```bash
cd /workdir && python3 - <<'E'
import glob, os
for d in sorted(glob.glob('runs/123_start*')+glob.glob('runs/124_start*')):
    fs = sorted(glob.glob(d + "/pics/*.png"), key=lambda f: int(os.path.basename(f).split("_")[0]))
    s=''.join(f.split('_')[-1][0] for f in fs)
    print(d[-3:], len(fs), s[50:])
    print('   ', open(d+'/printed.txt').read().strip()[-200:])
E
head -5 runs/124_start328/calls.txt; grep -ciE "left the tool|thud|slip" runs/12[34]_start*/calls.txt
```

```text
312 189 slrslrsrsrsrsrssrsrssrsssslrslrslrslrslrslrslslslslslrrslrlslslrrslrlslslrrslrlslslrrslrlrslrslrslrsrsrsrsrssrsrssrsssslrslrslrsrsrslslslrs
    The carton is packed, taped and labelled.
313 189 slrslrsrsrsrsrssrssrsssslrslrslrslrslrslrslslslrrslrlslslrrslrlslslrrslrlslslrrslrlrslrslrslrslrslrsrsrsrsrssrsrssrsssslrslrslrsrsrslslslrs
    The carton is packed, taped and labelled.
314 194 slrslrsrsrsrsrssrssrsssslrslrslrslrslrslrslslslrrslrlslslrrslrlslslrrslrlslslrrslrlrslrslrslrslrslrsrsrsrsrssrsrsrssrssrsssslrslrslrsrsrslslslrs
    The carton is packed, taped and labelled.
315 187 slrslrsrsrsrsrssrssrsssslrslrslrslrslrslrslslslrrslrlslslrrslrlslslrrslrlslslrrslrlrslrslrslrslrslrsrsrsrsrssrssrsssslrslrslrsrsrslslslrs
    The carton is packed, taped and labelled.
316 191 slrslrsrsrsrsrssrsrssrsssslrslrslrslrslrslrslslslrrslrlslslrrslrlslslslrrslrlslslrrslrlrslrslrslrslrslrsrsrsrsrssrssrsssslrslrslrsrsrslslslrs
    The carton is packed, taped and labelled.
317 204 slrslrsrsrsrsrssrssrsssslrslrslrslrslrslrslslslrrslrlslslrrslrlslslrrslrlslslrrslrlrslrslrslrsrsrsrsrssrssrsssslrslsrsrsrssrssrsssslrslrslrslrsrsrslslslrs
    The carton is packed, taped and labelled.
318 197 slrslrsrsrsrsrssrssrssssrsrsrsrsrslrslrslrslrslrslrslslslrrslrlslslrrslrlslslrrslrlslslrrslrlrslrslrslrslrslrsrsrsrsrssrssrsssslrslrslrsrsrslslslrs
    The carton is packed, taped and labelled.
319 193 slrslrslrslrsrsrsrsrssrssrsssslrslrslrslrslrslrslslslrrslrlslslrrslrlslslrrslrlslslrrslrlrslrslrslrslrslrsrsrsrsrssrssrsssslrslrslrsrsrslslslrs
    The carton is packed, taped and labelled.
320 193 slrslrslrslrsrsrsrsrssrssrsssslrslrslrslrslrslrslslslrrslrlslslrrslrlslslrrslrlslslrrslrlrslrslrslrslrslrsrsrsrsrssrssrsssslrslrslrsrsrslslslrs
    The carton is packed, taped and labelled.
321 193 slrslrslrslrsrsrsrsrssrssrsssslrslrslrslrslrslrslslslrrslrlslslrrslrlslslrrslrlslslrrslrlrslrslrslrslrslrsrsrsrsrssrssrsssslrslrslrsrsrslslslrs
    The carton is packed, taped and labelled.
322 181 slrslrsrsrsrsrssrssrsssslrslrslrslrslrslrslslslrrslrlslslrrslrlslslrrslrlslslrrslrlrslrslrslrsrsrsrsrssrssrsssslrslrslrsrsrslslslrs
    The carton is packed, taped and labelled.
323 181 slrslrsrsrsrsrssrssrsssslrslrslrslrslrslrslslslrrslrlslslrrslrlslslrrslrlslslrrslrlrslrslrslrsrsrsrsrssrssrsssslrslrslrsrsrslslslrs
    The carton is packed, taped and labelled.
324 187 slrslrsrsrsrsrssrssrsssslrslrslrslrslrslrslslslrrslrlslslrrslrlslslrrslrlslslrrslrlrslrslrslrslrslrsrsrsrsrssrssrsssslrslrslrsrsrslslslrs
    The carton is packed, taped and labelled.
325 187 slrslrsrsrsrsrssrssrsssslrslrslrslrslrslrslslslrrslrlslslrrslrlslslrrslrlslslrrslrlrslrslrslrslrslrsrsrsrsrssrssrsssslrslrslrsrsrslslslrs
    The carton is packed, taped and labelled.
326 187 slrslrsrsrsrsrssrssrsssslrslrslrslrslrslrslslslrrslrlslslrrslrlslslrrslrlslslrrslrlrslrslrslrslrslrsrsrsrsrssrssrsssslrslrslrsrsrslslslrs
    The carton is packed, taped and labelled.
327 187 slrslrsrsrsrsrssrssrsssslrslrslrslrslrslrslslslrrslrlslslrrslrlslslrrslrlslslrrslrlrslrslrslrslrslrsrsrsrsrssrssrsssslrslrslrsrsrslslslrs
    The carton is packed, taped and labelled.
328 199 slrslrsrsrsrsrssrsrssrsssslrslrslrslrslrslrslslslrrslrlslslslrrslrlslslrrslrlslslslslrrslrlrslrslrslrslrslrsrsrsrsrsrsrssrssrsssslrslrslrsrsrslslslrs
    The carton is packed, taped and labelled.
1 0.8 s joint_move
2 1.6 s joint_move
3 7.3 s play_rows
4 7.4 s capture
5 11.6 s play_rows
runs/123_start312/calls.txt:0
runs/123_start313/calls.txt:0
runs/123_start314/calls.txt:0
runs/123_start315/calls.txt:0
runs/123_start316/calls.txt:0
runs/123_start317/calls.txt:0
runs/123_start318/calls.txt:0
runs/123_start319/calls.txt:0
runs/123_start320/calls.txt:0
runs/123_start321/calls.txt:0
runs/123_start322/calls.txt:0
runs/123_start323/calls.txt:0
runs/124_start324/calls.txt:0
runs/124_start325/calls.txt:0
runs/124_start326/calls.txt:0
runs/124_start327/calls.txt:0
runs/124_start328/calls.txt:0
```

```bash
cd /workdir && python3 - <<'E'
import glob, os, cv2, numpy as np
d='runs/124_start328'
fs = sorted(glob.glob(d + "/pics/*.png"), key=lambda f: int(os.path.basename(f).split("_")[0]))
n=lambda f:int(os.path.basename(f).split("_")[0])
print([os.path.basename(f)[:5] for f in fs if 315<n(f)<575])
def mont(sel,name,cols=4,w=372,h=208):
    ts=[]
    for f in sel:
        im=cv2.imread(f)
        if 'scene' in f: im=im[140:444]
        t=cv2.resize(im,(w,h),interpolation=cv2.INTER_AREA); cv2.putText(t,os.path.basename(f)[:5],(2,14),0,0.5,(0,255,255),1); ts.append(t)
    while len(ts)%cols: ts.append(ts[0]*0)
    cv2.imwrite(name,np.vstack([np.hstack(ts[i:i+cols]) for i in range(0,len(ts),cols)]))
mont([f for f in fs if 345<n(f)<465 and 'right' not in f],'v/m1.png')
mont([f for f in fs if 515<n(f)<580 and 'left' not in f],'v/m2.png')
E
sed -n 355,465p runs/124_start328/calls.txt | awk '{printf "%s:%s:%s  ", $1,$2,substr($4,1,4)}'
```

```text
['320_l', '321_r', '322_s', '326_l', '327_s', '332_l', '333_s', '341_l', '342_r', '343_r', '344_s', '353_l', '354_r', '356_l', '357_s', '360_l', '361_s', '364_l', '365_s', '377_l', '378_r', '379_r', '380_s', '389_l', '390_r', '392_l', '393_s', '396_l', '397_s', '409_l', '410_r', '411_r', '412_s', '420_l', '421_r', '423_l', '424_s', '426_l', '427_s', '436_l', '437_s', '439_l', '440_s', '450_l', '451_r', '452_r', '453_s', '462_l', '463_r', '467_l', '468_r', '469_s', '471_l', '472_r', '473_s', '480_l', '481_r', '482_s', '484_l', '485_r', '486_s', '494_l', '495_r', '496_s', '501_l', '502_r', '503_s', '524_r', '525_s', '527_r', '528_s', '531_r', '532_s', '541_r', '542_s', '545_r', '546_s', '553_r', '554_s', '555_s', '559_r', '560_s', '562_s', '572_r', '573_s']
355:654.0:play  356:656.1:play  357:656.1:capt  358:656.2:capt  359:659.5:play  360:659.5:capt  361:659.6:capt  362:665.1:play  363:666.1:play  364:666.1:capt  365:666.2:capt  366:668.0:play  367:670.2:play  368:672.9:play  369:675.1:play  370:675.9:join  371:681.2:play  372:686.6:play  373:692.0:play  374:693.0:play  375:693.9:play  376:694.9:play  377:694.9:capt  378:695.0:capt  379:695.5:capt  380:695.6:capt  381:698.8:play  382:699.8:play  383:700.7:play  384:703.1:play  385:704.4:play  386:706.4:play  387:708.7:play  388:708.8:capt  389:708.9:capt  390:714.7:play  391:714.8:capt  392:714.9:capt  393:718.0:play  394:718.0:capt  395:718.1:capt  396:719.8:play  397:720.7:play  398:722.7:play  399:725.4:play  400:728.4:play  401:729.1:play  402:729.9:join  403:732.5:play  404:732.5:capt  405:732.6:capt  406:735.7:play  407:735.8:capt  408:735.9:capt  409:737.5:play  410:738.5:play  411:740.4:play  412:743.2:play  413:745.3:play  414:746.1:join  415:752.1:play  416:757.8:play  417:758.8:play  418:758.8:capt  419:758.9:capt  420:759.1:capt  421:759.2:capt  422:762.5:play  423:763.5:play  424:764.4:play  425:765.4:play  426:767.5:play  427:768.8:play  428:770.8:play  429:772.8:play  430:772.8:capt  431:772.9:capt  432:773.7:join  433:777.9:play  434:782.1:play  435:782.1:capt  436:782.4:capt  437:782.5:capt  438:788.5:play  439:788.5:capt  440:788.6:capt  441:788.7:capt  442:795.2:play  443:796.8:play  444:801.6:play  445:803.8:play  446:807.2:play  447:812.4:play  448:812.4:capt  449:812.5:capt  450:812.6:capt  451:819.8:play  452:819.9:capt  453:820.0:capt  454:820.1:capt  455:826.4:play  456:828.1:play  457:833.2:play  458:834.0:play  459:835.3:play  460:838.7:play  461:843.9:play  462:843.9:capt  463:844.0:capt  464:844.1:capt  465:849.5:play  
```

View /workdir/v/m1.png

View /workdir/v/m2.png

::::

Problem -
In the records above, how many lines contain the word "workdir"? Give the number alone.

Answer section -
4